Выбрать главу

— Господи, помоги, чтобы эта обезьяна отдала мне мишку!

— Пусть Зоська отдаст игрушку или я всех вас тут поубиваю!

Янка окинула меня удивленным взглядом и, пожав плечами, открыла дверь:

— Иди сюда!

Сташка замерла на пороге — спавшие чуть не до пяток чулки, одеревеневшие руки, дыры на локтях, покрасневшее от холода и слез лицо.

— Хочешь мишку? — Владка потрясла игрушкой перед ее носом.

— Хочу.

— Тогда повтори, что сестра Барбара говорила ксендзу на крыльце.

— Мишку… — всхлипнула Сташка, следя глазами за игрушкой, зажатой в поднятой Владкиной руке.

— Скажи, — держались они за руки?

— Отдай!

— Скажи, ксендз обнимал сестру Барбару? — толстощекое лицо Владки раскраснелось от возбуждения.

— Отдай его!

— Ну, говори же, — целовались они?

— Отдай мишку! — Сташка приподнялась на цыпочки, пытаясь дотянуться рукой до игрушки.

— А иди ты к дьяволу со своим мишкой! — Владка распахнула вдруг окно и выбросила игрушку.
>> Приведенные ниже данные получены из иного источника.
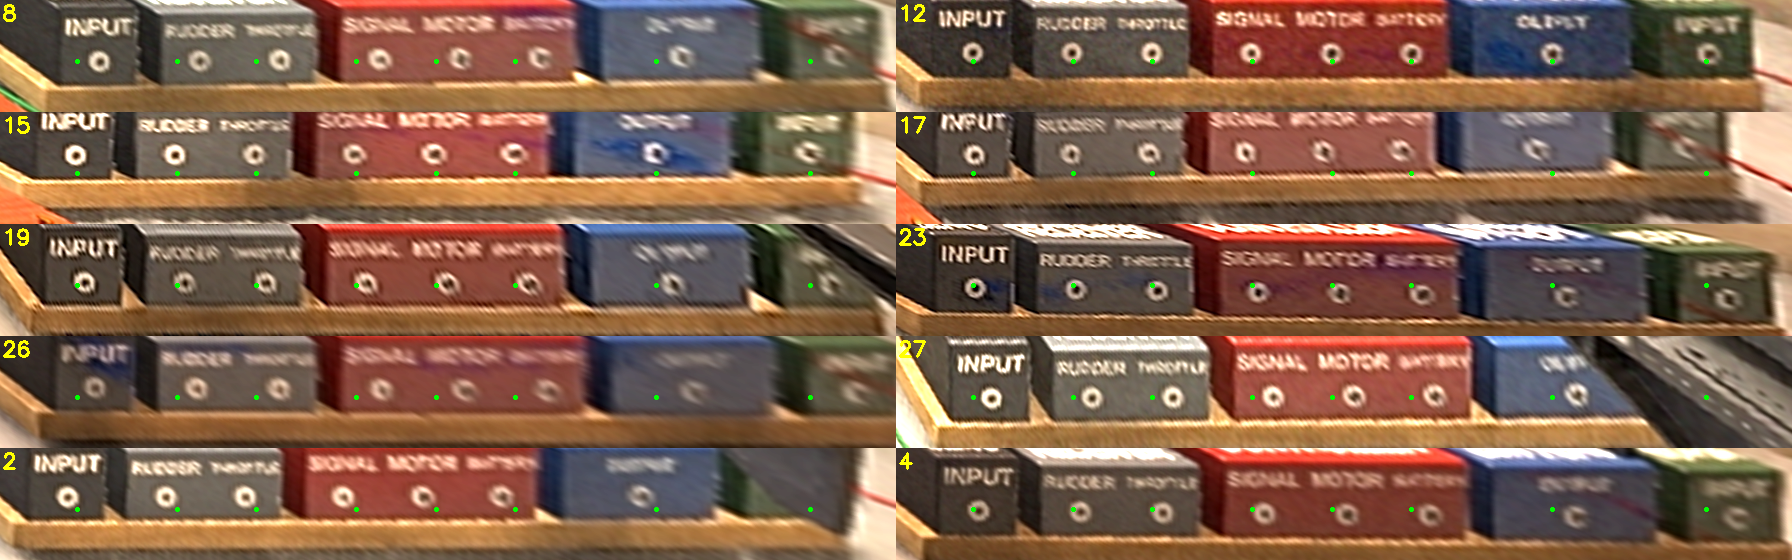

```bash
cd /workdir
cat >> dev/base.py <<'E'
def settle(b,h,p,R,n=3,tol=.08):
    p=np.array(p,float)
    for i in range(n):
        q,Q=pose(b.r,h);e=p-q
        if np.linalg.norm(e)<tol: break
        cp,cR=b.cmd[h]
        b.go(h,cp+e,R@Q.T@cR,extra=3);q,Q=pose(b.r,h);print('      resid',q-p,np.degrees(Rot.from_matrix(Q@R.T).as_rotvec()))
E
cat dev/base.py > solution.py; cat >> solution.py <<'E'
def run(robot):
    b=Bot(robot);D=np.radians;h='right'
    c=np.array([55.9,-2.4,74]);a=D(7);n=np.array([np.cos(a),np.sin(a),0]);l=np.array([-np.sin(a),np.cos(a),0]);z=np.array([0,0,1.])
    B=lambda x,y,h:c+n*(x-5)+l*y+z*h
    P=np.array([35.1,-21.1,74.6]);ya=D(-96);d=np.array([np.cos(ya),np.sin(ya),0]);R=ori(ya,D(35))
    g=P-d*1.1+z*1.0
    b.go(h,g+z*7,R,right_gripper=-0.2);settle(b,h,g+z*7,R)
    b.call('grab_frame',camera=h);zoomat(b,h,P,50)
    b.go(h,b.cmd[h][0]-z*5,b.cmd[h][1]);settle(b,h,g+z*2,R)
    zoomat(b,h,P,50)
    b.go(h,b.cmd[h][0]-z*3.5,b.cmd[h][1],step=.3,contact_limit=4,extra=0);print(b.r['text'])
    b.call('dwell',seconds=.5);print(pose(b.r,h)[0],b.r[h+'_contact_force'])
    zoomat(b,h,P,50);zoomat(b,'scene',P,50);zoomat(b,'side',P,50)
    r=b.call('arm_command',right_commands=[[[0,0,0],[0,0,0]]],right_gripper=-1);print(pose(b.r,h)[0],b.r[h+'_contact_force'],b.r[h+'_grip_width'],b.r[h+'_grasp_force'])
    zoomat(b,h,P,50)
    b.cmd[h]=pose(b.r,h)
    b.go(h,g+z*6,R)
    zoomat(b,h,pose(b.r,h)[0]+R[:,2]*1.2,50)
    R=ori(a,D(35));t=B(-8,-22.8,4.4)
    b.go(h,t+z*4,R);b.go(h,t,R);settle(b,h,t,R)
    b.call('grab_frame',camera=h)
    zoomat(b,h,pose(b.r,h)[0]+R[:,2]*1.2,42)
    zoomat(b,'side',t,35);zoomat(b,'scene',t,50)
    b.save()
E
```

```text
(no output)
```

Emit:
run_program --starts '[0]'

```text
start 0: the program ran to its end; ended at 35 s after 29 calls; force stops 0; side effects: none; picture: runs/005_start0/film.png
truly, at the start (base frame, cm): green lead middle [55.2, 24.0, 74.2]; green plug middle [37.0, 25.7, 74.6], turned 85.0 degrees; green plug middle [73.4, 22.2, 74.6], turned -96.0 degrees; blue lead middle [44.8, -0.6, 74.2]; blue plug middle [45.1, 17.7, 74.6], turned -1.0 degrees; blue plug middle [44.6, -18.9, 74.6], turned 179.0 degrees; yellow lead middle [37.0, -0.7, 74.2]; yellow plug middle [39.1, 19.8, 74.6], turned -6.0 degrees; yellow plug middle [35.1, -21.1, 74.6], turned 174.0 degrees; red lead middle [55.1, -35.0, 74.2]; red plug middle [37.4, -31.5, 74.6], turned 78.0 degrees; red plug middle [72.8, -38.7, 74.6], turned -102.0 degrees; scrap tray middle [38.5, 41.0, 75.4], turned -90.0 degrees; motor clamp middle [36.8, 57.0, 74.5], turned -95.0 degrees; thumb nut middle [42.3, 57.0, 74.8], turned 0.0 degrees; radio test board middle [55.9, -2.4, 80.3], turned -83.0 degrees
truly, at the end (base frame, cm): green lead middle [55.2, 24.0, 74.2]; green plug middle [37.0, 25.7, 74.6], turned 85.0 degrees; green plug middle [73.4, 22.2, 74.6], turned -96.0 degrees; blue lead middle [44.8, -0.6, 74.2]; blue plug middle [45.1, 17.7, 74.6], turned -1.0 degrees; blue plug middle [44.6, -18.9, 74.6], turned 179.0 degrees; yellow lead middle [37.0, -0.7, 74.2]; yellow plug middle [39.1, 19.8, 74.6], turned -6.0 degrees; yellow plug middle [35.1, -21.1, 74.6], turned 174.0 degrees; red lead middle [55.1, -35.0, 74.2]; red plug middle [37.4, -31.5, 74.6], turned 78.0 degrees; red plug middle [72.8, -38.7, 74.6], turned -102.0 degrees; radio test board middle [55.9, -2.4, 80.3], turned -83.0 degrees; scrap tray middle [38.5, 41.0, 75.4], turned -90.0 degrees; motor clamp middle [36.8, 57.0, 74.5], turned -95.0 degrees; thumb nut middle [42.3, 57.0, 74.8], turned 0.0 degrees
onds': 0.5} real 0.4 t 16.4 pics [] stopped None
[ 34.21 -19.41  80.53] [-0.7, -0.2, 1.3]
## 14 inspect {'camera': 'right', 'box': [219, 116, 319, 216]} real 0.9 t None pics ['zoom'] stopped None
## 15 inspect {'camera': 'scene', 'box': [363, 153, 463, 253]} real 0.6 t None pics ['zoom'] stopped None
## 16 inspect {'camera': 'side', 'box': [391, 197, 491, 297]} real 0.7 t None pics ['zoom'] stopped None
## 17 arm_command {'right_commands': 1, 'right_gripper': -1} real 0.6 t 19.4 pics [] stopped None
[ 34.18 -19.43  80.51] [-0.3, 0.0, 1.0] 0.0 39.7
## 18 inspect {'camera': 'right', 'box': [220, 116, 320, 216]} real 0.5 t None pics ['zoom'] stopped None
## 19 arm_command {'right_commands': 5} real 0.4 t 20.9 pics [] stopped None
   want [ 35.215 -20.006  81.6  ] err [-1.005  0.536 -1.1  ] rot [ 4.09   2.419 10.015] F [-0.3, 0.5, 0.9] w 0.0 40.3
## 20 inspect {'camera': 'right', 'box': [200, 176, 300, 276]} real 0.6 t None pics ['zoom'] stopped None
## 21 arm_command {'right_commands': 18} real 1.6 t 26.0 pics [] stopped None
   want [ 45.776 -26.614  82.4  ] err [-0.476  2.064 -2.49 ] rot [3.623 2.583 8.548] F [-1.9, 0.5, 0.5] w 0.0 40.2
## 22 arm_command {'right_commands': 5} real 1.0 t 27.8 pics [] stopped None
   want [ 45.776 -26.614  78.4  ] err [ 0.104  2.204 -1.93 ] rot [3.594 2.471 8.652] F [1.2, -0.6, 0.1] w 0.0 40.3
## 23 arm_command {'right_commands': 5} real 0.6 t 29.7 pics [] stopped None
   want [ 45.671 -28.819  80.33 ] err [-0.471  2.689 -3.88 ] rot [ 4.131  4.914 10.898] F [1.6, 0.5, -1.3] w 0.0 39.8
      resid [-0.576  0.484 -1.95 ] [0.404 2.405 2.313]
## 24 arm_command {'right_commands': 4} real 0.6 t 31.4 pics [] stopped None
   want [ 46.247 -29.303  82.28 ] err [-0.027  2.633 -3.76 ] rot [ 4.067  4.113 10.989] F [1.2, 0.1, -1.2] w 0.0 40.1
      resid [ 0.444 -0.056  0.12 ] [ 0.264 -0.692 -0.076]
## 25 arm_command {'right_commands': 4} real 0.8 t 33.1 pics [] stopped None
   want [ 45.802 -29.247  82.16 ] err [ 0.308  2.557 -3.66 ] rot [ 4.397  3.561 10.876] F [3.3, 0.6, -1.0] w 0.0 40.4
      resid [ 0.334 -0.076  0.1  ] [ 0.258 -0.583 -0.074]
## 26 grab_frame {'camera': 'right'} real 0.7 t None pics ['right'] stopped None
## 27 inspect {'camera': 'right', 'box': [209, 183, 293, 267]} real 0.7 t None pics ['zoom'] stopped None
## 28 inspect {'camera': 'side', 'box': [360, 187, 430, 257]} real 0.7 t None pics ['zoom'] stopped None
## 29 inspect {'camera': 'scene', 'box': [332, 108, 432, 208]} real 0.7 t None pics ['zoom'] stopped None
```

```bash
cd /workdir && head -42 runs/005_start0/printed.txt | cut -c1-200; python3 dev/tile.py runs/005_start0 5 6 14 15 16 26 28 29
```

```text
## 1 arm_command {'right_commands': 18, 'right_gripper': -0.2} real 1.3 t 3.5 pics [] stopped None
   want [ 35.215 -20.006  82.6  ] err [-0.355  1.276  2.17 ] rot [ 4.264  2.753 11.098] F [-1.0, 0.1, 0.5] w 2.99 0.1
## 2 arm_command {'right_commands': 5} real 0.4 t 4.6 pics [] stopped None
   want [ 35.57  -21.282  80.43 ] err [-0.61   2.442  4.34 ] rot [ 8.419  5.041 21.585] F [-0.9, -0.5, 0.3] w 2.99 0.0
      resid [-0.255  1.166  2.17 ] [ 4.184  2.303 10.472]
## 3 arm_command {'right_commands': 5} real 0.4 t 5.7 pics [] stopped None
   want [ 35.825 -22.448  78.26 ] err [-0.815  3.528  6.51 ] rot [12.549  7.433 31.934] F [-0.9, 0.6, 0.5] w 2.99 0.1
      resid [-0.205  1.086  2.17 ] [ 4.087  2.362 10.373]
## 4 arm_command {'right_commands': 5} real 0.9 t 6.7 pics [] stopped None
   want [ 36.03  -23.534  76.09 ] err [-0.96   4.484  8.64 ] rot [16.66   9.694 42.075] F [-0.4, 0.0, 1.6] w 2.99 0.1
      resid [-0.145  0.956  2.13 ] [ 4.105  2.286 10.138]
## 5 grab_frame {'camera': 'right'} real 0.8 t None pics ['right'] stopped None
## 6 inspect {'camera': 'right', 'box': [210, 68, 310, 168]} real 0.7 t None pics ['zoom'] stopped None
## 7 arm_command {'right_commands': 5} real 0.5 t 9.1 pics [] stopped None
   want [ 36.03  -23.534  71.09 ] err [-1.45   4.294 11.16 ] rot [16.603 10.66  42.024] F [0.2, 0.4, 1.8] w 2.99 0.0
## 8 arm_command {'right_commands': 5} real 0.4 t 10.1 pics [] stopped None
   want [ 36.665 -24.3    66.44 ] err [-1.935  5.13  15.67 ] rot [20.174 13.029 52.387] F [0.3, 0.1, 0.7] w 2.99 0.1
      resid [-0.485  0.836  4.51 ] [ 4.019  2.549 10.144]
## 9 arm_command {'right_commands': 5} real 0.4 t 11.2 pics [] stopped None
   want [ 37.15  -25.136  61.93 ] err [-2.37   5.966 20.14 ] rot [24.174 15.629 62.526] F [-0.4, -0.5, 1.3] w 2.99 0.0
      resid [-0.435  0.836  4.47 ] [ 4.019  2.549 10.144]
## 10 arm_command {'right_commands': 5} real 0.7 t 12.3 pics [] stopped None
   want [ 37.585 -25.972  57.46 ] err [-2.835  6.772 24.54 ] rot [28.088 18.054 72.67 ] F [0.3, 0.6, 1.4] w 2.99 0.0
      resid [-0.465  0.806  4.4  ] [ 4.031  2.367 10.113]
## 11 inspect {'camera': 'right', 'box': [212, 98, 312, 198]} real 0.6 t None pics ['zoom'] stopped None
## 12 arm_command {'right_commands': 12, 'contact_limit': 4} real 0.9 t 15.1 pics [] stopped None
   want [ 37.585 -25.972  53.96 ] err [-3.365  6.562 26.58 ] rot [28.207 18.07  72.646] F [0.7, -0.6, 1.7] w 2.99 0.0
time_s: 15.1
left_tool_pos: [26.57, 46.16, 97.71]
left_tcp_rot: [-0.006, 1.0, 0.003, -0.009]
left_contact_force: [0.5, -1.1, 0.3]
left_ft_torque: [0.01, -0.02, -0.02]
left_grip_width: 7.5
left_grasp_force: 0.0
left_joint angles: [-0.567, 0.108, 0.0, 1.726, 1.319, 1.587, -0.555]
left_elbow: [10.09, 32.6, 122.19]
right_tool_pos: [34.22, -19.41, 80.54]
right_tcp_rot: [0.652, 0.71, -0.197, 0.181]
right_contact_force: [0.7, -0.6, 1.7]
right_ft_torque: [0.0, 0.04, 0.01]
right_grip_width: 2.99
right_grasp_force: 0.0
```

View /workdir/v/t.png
Мишка шлепнулся на крышу, покатился по ней, но задержался возле трубы.

Сташка охнула, бросилась к окну. Мелькнули голые колени и русая головка. Минута ожесточенной борьбы — и мы втащили Сташку назад на чердак: она сама едва не выскочила в окно следом за мишкой.

— Тихо, Стася, тихо… — шептала Янка, со страхом оглядываясь по сторонам. — Не кричи, а то услышат…

Сташка не кричала: она была в обморочном состоянии. Ее взяли на руки и понесли в спальню.

Я встала на колени возле открытого окна и подставила разгоряченное лицо под струю морозного воздуха. У меня кружилась голова, я боялась, что через минуту тоже упаду в обморок.

В коридоре раздалось чье-то негромкое пение. На чердак заглянула Зуля.

— Как тут холодно! Почему окно открыто? — Она вошла, затворила окно и обеспокоенно сказала:

— Я хотела кое о чем спросить тебя. Только не смейся надо мною.

— Ну?

— Почему девчата называют их «святым семейством»? Ведь это грех. Если бы матушка узнала…

— Кого называют?

— Ксендза, сестру Барбару и Эмильку. Они все трое сейчас в детском саду. Однако сестра Барбара не должна так смотреть ксендзу в глаза, потому что это нескромно, — правда?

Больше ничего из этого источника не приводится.